Alors qu'elle enseigne encore, elle est malade pendant plusieurs mois et se félicite des bons soins que lui donne sa fille Fernande, dans un courrier adressé à son fils Maurice, toujours soldat. Elle écrit que "le médecin l'a trouvée mieux" et elle dit ne plus avoir cet essoufflement aussi fort et que son cœur bat plus régulièrement. Elle donne également des nouvelles de sa fille Amélie et de ses autres enfants, de son gendre Alfred et sa bru Georgina.

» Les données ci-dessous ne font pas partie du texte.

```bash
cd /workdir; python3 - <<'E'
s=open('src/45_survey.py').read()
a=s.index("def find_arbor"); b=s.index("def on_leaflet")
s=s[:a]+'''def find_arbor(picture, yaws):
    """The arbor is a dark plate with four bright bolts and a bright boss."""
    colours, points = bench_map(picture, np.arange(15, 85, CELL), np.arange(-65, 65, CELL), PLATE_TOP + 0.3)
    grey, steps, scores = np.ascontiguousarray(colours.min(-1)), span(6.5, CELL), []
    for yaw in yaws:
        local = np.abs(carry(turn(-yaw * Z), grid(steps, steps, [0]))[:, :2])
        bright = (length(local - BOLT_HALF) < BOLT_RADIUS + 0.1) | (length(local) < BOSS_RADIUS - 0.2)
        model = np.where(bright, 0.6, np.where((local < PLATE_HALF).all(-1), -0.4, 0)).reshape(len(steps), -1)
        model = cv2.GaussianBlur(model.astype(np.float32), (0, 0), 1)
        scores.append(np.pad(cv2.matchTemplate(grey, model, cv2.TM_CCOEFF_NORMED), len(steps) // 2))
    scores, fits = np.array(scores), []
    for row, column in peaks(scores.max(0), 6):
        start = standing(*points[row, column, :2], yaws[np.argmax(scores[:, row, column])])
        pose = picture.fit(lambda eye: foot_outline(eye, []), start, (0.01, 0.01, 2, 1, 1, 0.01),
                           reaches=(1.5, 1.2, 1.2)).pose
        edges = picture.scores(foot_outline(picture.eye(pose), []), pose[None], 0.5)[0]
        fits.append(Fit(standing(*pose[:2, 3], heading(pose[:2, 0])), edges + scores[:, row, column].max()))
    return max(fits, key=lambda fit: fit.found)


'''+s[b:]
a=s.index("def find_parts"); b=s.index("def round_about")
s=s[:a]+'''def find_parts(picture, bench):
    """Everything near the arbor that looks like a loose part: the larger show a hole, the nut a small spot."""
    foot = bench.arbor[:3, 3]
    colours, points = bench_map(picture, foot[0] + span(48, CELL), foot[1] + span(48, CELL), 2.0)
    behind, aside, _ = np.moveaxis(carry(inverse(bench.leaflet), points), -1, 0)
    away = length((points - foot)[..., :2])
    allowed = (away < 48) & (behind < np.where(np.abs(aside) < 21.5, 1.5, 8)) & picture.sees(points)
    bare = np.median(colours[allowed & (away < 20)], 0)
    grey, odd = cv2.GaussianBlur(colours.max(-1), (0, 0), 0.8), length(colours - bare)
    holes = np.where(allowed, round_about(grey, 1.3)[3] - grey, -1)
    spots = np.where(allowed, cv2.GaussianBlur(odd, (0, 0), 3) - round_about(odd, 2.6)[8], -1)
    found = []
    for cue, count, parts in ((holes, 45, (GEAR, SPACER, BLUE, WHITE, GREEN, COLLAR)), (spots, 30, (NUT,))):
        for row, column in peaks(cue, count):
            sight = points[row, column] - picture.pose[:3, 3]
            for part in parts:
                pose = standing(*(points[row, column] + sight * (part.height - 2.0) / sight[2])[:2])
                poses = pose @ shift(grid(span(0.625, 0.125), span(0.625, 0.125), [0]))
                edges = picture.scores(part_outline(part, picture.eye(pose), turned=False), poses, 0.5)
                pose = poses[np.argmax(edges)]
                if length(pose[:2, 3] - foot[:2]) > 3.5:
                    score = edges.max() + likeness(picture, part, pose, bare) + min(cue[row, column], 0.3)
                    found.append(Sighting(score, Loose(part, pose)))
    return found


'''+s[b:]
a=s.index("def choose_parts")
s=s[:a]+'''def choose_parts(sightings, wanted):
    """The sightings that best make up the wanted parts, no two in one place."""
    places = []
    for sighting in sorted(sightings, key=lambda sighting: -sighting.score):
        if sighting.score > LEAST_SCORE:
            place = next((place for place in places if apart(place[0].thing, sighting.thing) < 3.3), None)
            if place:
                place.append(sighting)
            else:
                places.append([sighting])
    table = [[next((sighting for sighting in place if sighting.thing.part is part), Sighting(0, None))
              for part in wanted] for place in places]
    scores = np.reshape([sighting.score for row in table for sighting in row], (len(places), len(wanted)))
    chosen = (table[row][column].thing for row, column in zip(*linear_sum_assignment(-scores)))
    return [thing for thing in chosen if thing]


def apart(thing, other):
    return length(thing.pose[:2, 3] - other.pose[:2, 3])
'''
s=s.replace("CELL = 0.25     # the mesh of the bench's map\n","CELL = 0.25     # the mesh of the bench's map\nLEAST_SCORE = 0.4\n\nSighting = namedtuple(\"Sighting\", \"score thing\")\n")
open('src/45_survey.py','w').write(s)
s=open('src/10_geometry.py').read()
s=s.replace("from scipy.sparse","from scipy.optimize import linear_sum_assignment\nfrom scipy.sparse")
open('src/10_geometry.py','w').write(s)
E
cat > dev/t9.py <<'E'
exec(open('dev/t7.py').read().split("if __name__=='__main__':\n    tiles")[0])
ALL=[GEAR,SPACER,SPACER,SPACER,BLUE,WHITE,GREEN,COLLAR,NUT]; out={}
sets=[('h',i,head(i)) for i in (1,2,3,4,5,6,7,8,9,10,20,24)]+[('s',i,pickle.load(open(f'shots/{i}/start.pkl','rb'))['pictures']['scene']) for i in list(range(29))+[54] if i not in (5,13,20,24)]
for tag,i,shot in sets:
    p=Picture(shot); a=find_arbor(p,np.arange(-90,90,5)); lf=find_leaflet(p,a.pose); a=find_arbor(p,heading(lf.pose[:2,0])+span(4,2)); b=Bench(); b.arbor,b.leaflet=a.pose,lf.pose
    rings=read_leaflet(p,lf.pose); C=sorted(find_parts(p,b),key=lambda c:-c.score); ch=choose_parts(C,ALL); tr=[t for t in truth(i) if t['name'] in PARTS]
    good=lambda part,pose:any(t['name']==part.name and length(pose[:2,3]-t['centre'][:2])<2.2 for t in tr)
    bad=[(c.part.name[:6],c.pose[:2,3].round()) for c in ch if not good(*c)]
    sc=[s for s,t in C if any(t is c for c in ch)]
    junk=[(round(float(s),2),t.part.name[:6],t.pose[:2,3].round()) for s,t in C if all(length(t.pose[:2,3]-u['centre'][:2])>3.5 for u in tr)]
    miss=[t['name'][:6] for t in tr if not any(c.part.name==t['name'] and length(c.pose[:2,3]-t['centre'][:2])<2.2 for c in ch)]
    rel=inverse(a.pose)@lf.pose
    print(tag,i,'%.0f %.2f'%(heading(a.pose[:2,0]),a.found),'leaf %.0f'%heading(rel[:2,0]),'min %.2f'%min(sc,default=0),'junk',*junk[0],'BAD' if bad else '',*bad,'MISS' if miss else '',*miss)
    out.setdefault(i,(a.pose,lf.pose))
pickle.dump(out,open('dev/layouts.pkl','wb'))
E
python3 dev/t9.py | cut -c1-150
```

1915 - "Mes chers enfants, j'espère qu'à présent la santé de notre petite chérie Marcelle est tout à fait bonne et qu'elle est de ce fait redevenue bien gaie. Depuis plusieurs jours, je disais toujours "je vais écrire à mes chéris" et en dehors de la classe je n'en trouvais pas le temps. J'ai eu la visite de l'inspecteur le 23, je suis plus tranquille à présent. Vous avez sans doute su tous les décès de gens de St-Léger, mais qui ne l'habitaient plus : ils étaient encore jeunes et ont tous bien surpris. Nous sommes allées hier, Amélie et moi, à la messe des morts à Thourotte (...) Votre mère dévouée, Marthe Bonnart"

 

Marthe en 1913

 

1915 - Longueil-Annel - carte de Marthe à Georgina sa bru, dont le mari Maurice (dit Albert) est soldat : "Albert nous avait dit qu'il écrirait aussitôt qu'il changerait de garnison. C'est pourquoi il a été plusieurs jours sans en recevoir de nous et nos lettres sont si longues à parvenir, elles vont toutes à Beauvais et y séjournent parfois 2 à 3 jours. Qu'on est mal desservi en ce moment ! Marcelle [sa petite-fille] est contente, elle est la 1re à l'école alors qu'il y en a de bien plus vieilles qu'elle. Aussi elle travaille bien, mais elle devient si grande je ne puis plus la coiffer qu'assise. Et Raymonde, pauvre mignonne ! Sa rougeole n'a pas dû la faire engraisser (...) elle ne retourne pas encore en classe. J'ai ici 48 élèves, c'est bien fatigant... Hier j'étais si souffrante qu'aujourd'hui je n'ai pas fait classe. Ma foi, je n'ai pas envie de me tuer dans cette classe. Si madame Morizot a des petits serins, elle serait bien gentille de m'en garder. Si je reste ici, ils me distrairaient, n'ayant ni jardin ni fleurs. Quand M. Delmez achète des meubles d'occasion, il n'achète pas des cuisinières parfois ? Car il m'en faudrait bien une mais les neuves il faut mettre de 150 à 190 francs pour avoir quelque chose d'assez bien, tandis que parfois j'en aurais d'occasion une qui ferait toute aussi bien mon affaire et qui ne me coûterait pas si cher. M Grenier est allé à Saint-Léger et a trouvé les choses en l'état qu'elles étaient à peu près en novembre. Depuis le boulanger jusqu'à chez Caron, il n'y a pas eu un seul obus dans cette rue. Chez nous, il n'y a plus de literie, mes meubles y sont encore mais que de désordre et que de choses en moins ! Enfin... quand nous y serons, nous le verrons."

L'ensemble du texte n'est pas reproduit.